Cecily slowed her steps and dropped her voice. ‘There were many suggested. I don’t even know them all. And finally, there was a Gascon noble she wanted to marry.’
‘She chose her own husband?’
She nodded.
He looked back up the stairs. Enguerrand and the Lady Isabella were no longer in sight. ‘I did not know she was a widow.’ That could change many things. A woman who had already known a man’s touch...
‘She isn’t. The king consented and all the arrangements were made, but when she went to board the ships, she...could not.’
‘She refused?’ He could not comprehend such a thing. The court of le roi Anglais was truly a strange place. ‘The king allowed that?’

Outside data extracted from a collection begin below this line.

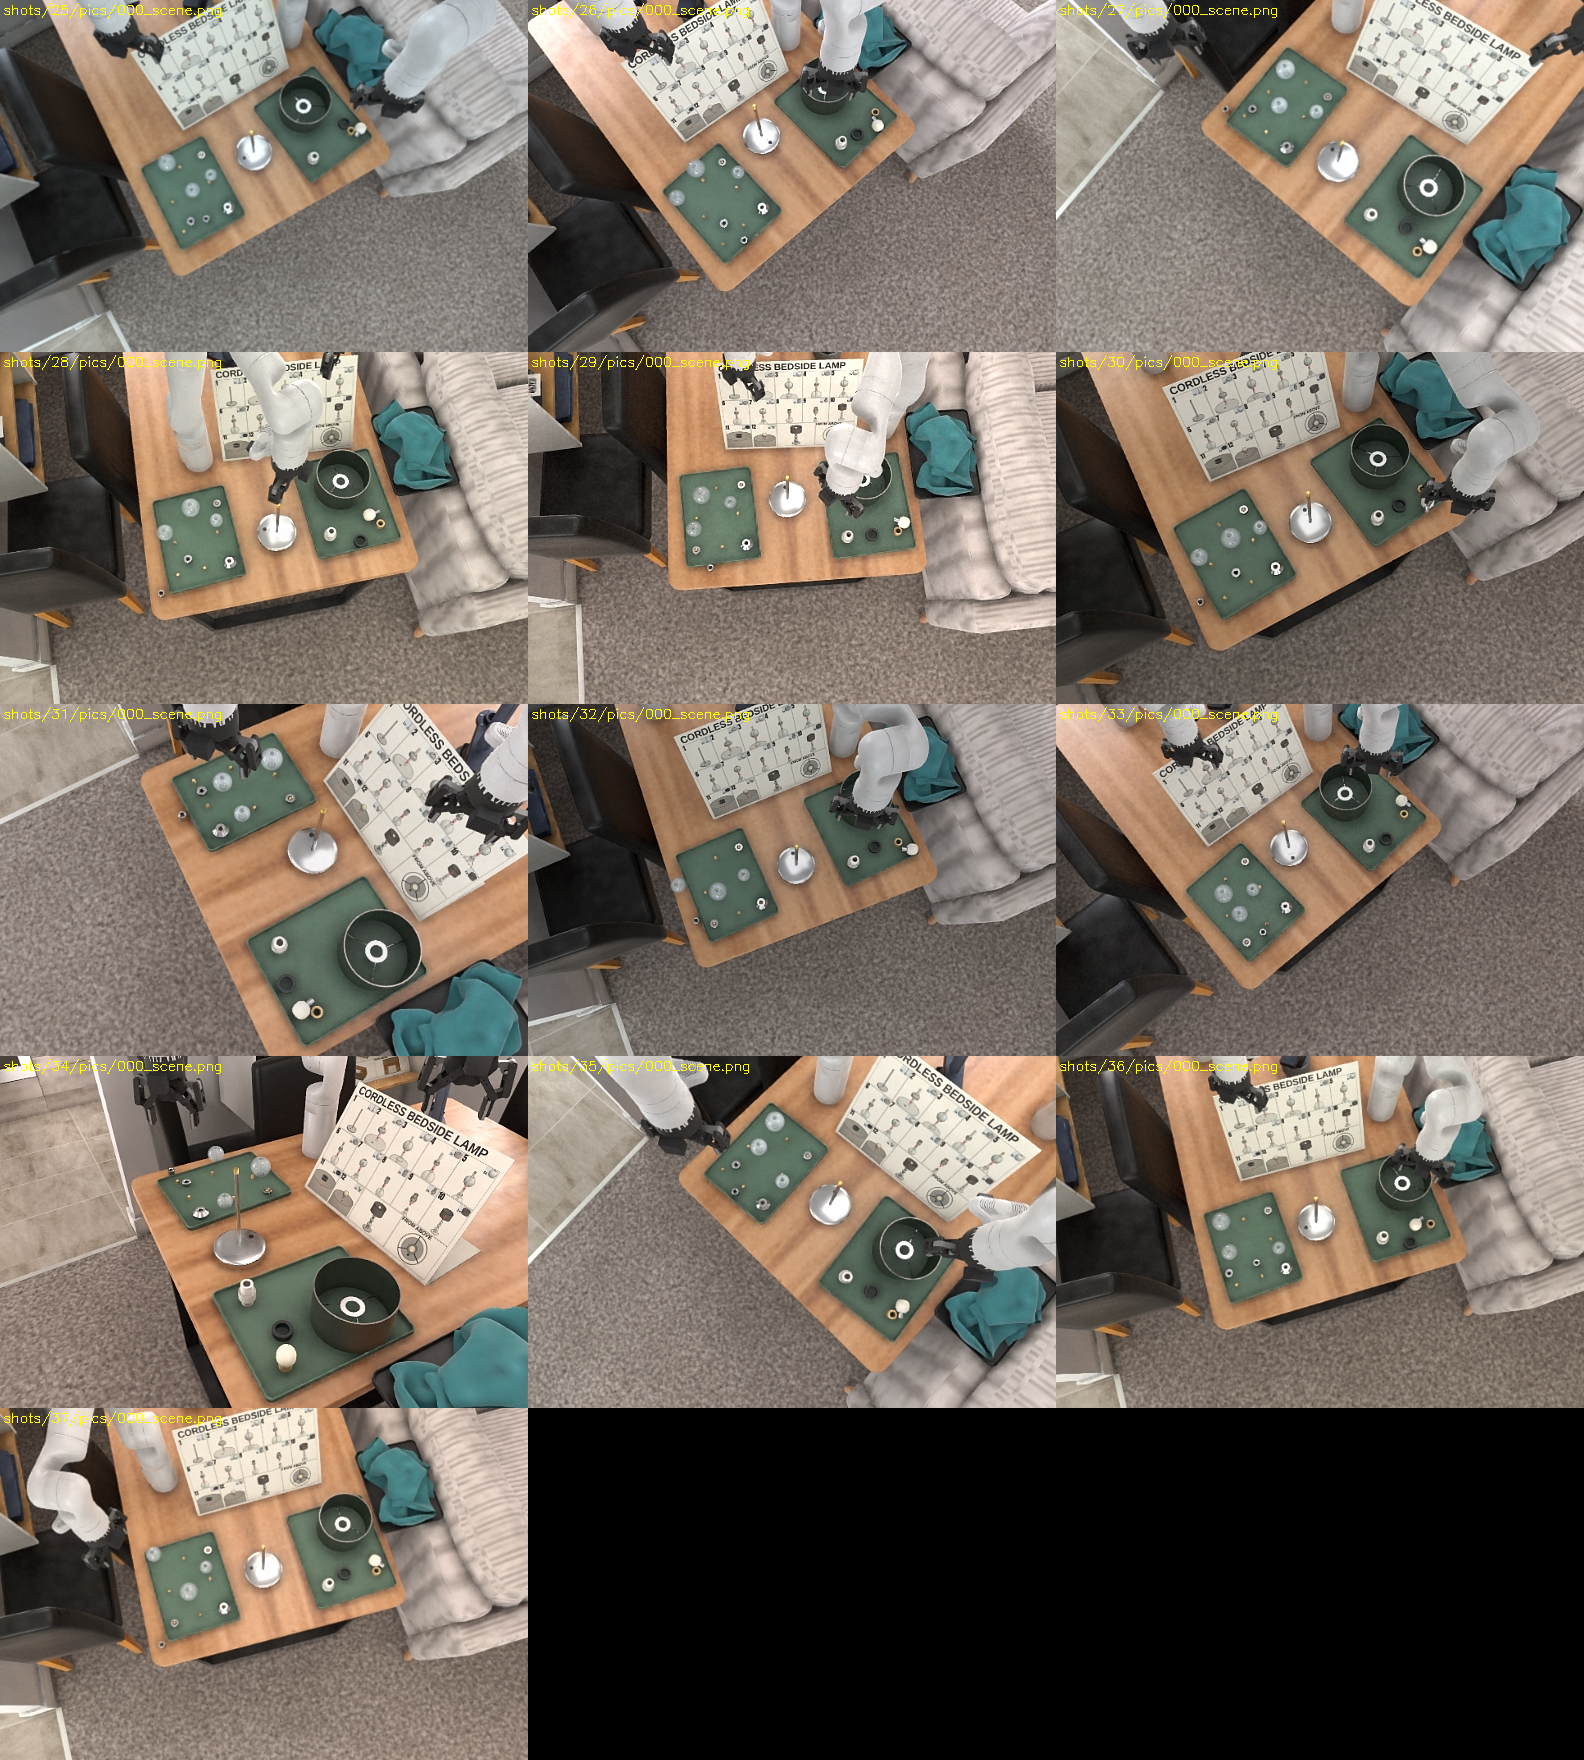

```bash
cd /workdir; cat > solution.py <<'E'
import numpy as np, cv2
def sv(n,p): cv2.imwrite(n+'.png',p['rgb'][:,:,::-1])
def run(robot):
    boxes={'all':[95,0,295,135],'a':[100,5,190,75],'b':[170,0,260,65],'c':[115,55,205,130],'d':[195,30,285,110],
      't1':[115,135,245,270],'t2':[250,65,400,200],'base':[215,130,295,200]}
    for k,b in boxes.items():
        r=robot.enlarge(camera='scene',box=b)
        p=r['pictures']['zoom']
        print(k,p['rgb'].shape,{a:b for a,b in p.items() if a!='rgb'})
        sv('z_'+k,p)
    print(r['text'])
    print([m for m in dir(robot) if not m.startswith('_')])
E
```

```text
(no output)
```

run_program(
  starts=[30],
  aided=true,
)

‘The man had been her choice. So her father allowed her to change her mind.’ A rueful smile touched her lips. ‘The Lady Isabella is accustomed to getting her way in all things. No one tells her no.’
‘Not even the king?’ He knew little of women, but in his experience, they did as they were told. Perhaps les femmes Anglaise were different.
She shook her head. ‘She has a loving father and mother. They have given her everything she needed. Or wanted.’ Her words were wistful.
‘So she has everything she desires.’
Cecily shrugged.
‘And you, Countess? Did your parents give you everything you desired?’
She nodded, her smile quick but sad. ‘Until they died.’
He should not have reminded her of her loss, yet he felt a moment’s regret. He had lost his family years ago. Had he loved them? He could not remember.
‘Yet you have not wed either.’ Suddenly, he wanted to know why.
‘Only because the king has not yet selected my husband. I expect the man to be named by the end of the Christmas season.’
I hold the title, she had said, the first night they met. She, and her title, would be a prize for some nobleman. One far above a humble chevalier. He wondered, with a thought he refused to call jealousy, who the man would be.
‘So now,’ Lady Cecily said, in a tone that he now thought of as her ‘countess voice’, ‘I’ve told you about Lady Isabella. What is your plan?’
He must convince this woman he was doing something. ‘She sounds wilful and capricious.’ And thus, perhaps more dangerous than de Coucy had suspected. ‘Perhaps knowing that will cool his ardour.’
‘You shall not disparage her! Would you have me tell the princess vile tales about Lord de Coucy?’
‘You would find none. He is admired even by his enemies.’
‘The Lady Isabella has no enemies!’ As if there were nothing more to say. ‘She is the daughter of the king.’
‘If you will not let me speak ill of her, how am I to dampen his ardour?’
They had reached the top of the stairs and, ahead, saw Enguerrand enter a room. The princess followed.